Acresce referir que, se a apontada natureza autónoma do direito sancionatório contraordenacional, incluindo quanto ao tipo de cominação (coima) e aos fins e valores associados à sanção contraordenacional, implica uma maior margem de conformação por parte do legislador na determinação do ilícito e na configuração do respetivo regime substantivo e processual, outras razões e interesses podem ainda justificar a opção legislativa de consagração de um prazo prescricional único de cinco anos para todos os procedimentos contraordenacionais laborais, qualquer que seja o ilícito concretamente em causa. Ao estabelecer o prazo prescricional do procedimento de contraordenações em matéria laboral - que não deixa de se revelar uma instrumento da certeza e segurança do direito - o legislador deve compaginar os interesses em presença, desde logo a realização, num prazo considerado adequado para o efeito, dos fins do direito sancionatório em causa e a advertência social de proibição de condutas, por um lado, e os interesses dos visados pela ação do Estado, por outro. E a fixação de um único prazo em concreto de cinco anos pode ainda ancorar-se na diversidade dos interesses envolvidos, que transcendem os meros interesses privados, como se assinalou no Acórdão 106/2014 exatamente em matéria de tutela contraordenacional laboral:

«

[...] não obedecem, na ordenação de comportamentos e à censura da infração de normas precetivas ou proibitivas, a proteção de interesses meramente individuais [...]. No âmbito da relação de trabalho, a tutela, mesmo a tutela contraordenacional, transcende os interesses privados, materializando a proteção de interesses constitucionalmente protegidos, como avulta, em especial, nos campos normativos juslaborais regulados em termos imperativos.
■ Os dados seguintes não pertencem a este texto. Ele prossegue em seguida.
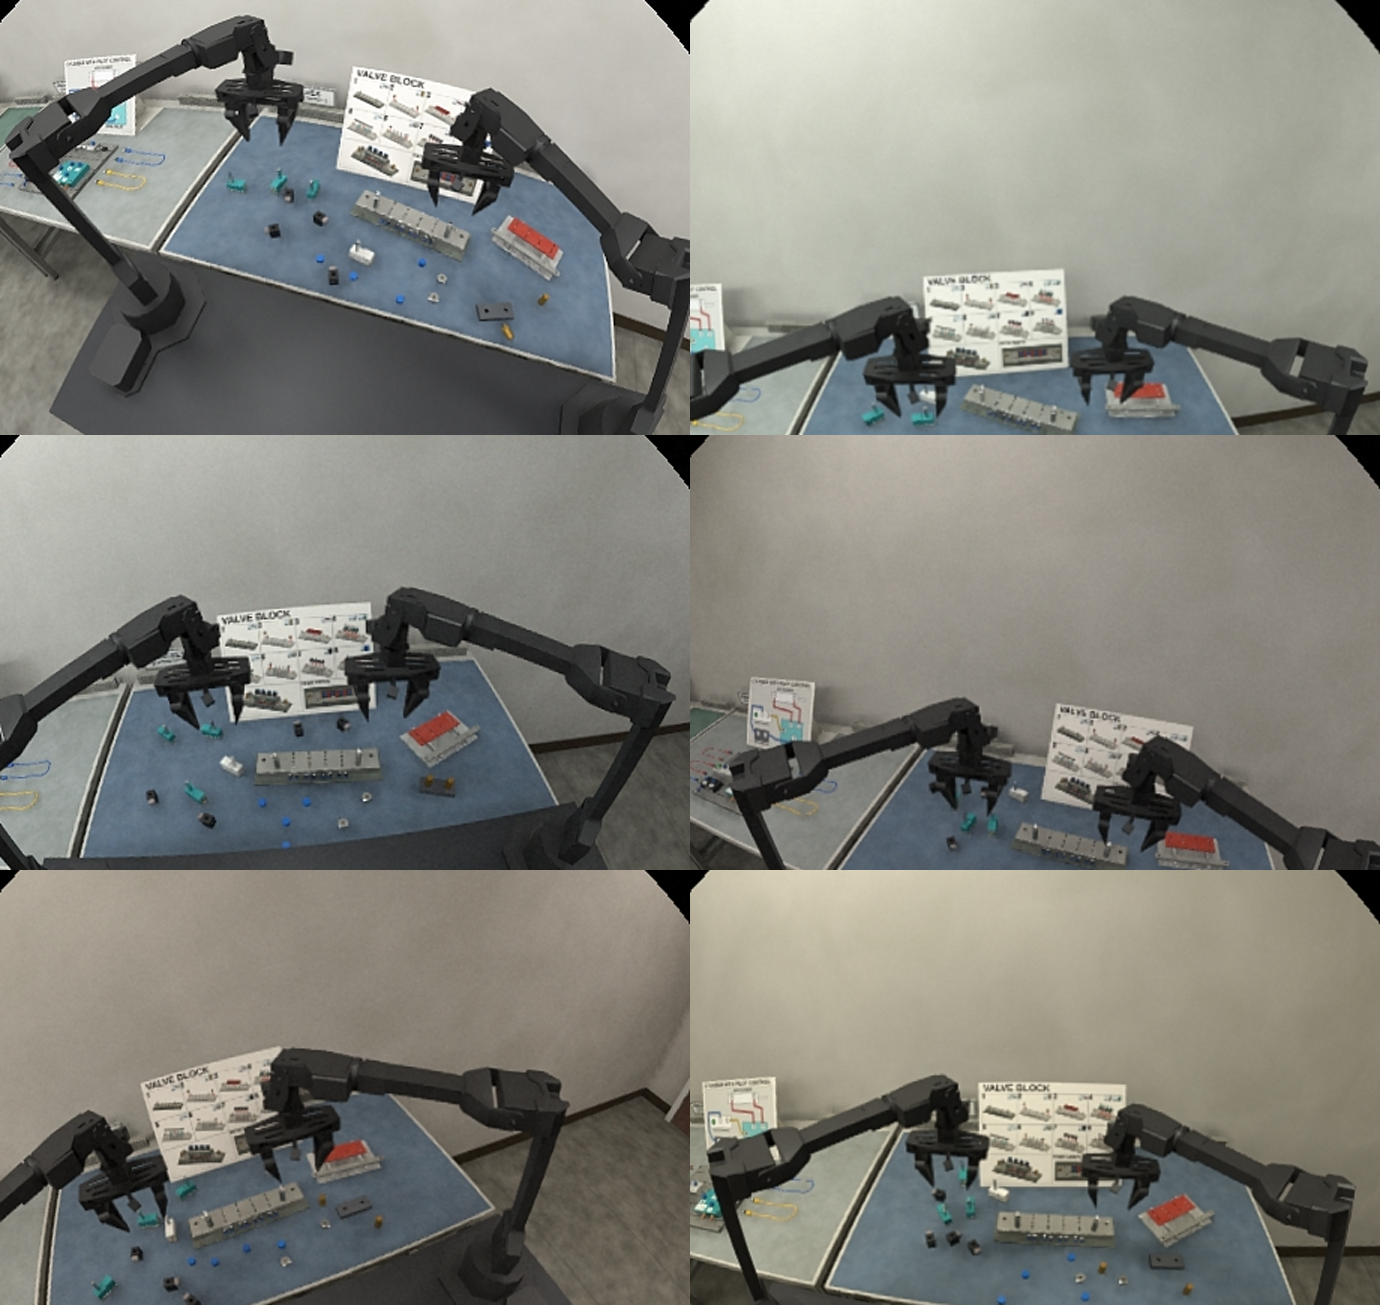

A específica infração em questão nos presentes autos, relativa ao intervalo mínimo de descanso entre jornadas de trabalho consecutivas (artigo 214.º, n.º 1 do Código do Trabalho), ilustra com nitidez essa dimensão objetiva, concretizadora de direito social de natureza fundamental, como seja o direito à organização do trabalho em termos de permitir a conciliação da atividade profissional com a vida familiar e o direito ao repouso, que constituem incumbências do Estado (artigo 59.º, n.os 1, alíneas b) e d) e 2, da Constituição) [...]

»

.]

Deste modo, e na linha da jurisprudência citada quanto à definição (e diferenciação) das molduras das coimas, não se pode concluir por um juízo de inconstitucionalidade por ofensa do princípio da proporcionalidade mesmo em face do estabelecimento pelo legislador de um prazo de prescrição uniforme de cinco anos para todos os procedimentos de contraordenação laboral em causa.

18 - Assim, e não se vislumbrando que a norma (dimensão norma-tiva) ora sindicada seja suscetível de violar outras normas ou princípios constitucionais, resta concluir pela não desconformidade constitucional da dimensão normativa desaplicada pela decisão ora recorrida.

III - Decisão

19 - Pelo exposto, acordam em:

a) Não julgar inconstitucional a norma do artigo 52.º da Lei 107/2009, de 14 de setembro,

«

ao prever um prazo único de cinco anos para a prescrição do procedimento por contraordenação laboral, independentemente da gravidade da infração, do grau de culpa do infrator, da sua capacidade económica ou da moldura aplicável

»; e, em consequência, b) Conceder provimento ao recurso e determinar a reforma da decisão recorrida em conformidade com o precedente juízo de não inconstitucionalidade. Sem custas, por não serem legalmente devidas. Lisboa, 12 de maio de 2016. - Maria José Rangel de Mesquita - Fernando Vaz Ventura - Maria de Fátima MataMouros - Pedro Machete - João Cura Mariano - Lino Rodrigues Ribeiro - Catarina Sarmento e Castro - João Pedro Caupers - Ana Guerra Martins - Maria Lúcia Amaral - Teles Pereira - Joaquim de Sousa Ribeiro.